According to the campaign website, “One in three bites of food we eat is made possible by bees and other pollinators who spread the pollen that crops need to grow.”

Paulette Bourgeois

And, of course, a product like Honey Nut Cheerios needs honey, and thus have had Kids Can, Bourgeois, and Bisaillon create a book, Bring Back the Bees, about Bella and Jack who go on an adventure to help the bees.

The program is therefore both educational and proactive. In the past two years, General Mills has provided Canadians with 600 million wildflower seeds to plant to bolster the natural habitat needed by bees. “Despite the great progress so far,” media materials say, “the bees still need our help.”

Bourgeois and Bisaillon appear not to have worked together before.

Bourgeios is known for her Franklin Classic Storybook series with illustrator Brenda Clark.

And Bisaillon is known by followers of Kids Can Press for Eat, Leo! Eat! with author Caroline Adderson; for Leap! with author JonArno Lawson; and for A Fish Named Glub by Dan Bar-el.

Josée Bisaillon

General Mills will give away 100,000 free copies of the paperback in distribution through Indigo, Chapters, and Coles stores, both in English and French, and the company has the partnership of Veseys in providing the millions of seeds.

In a prepared statement, General Mills Canada vice president for marketing Emma Eriksson is quoted, saying, “Our Bring Back the Bees initiatives have shown us that once kids become aware of and understand an issue, they want to play an active role in being part of the solution.

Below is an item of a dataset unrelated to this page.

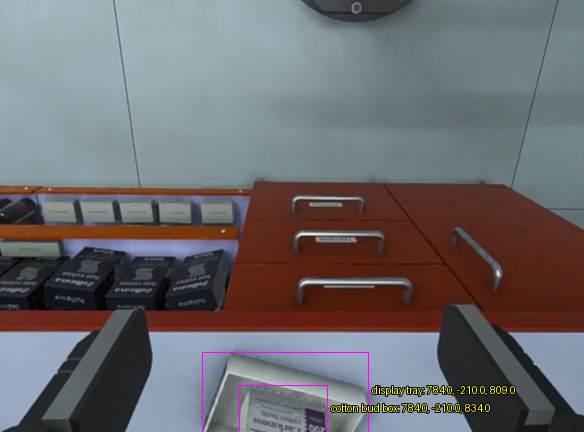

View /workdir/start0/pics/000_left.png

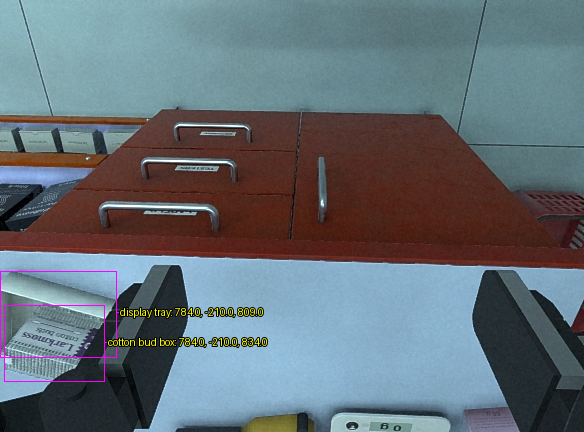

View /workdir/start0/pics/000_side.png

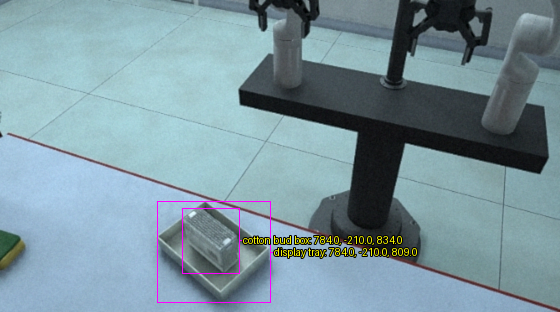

“And parents want teachable moments that can help them raise ethical, caring children. This terrific new book and the packages of free wildflower seeds are designed to inspire a new generation of bee champions and give them the tools to get involved.”

Below we’ve embedded entomologist and bee specialist Marla Spivak’s TED Talk on why bee colonies seem to be dying out after thriving for 50 million years. The video is offered as part of General Mills’ educational outline of the problem here.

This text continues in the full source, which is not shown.